Monday, June 27, 2011

Deficit Debate: Air-Cooling the Desert

As the President prepares to confront Mitch McConnell and John Boehner on the deficit, an irresistible image arrives for the absurdity of those deliberations.

Among the endless laundry list of government expenditures to be evaluated is $20.2 billion, an item larger than the entire N.A.S.A. budget, scheduled to go for air-conditioning in Afghanistan and Iraq next year.

What would be the tradeoffs between scrapping the space program or letting our troops fry in Middle East heat? Or could that much more just be sliced from the American old and poor by a new stroke of the Paul Ryan cleaver?
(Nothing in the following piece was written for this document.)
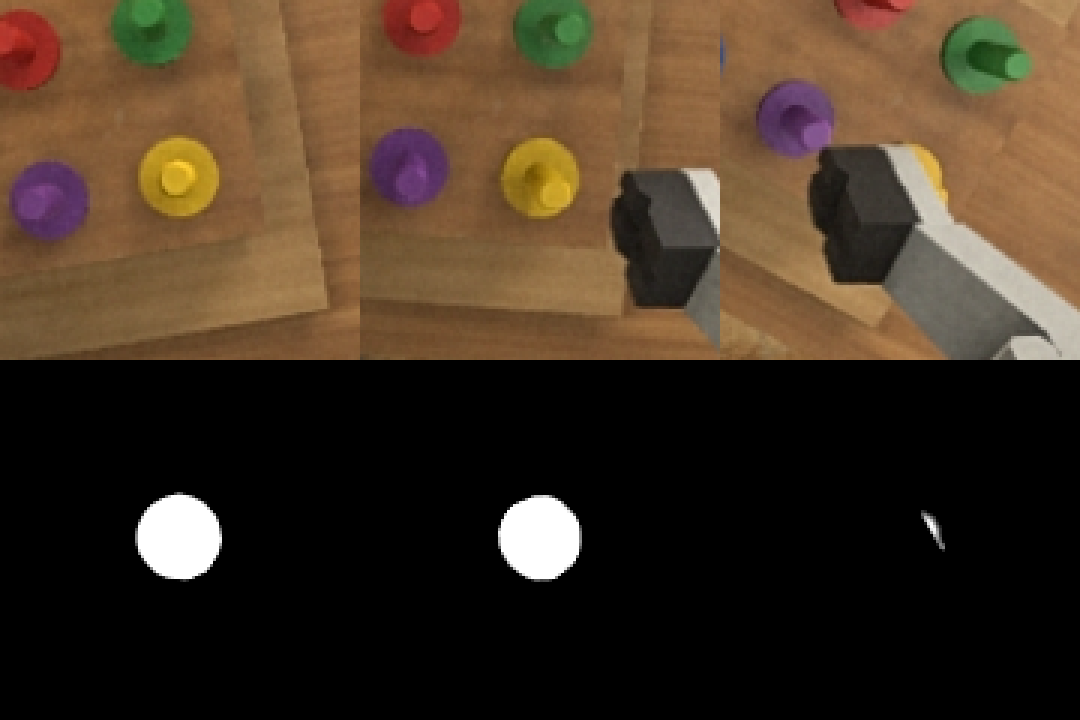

McConnell drops a Sunday talk show gauntlet: “Throwing more tax revenue into the mix is simply not going to produce a desirable result, and it won’t pass. I mean, putting aside the fact that Republicans don’t like to raise taxes, Democrats don’t like to either.” (He makes it sound like eating spinach or going to the dentist.)

So Republicans frame the struggle to avoid national bankruptcy as a we win-you lose effort for the White House: You can cut out apples, oranges, grapes or even figs but add nothing to the other side of the scale.

If that seems like a weird process, taxpayers can look forward to Tea Party help as the parsimonious patriots form a commission to find ingenious new ways to cut government expenses and reduce the deficit.

In the movie, “The American President,” a politician claims that, without leadership, a parched public would head for an imaginary oasis and try to drink the sand. But apparently not without air-cooling it first.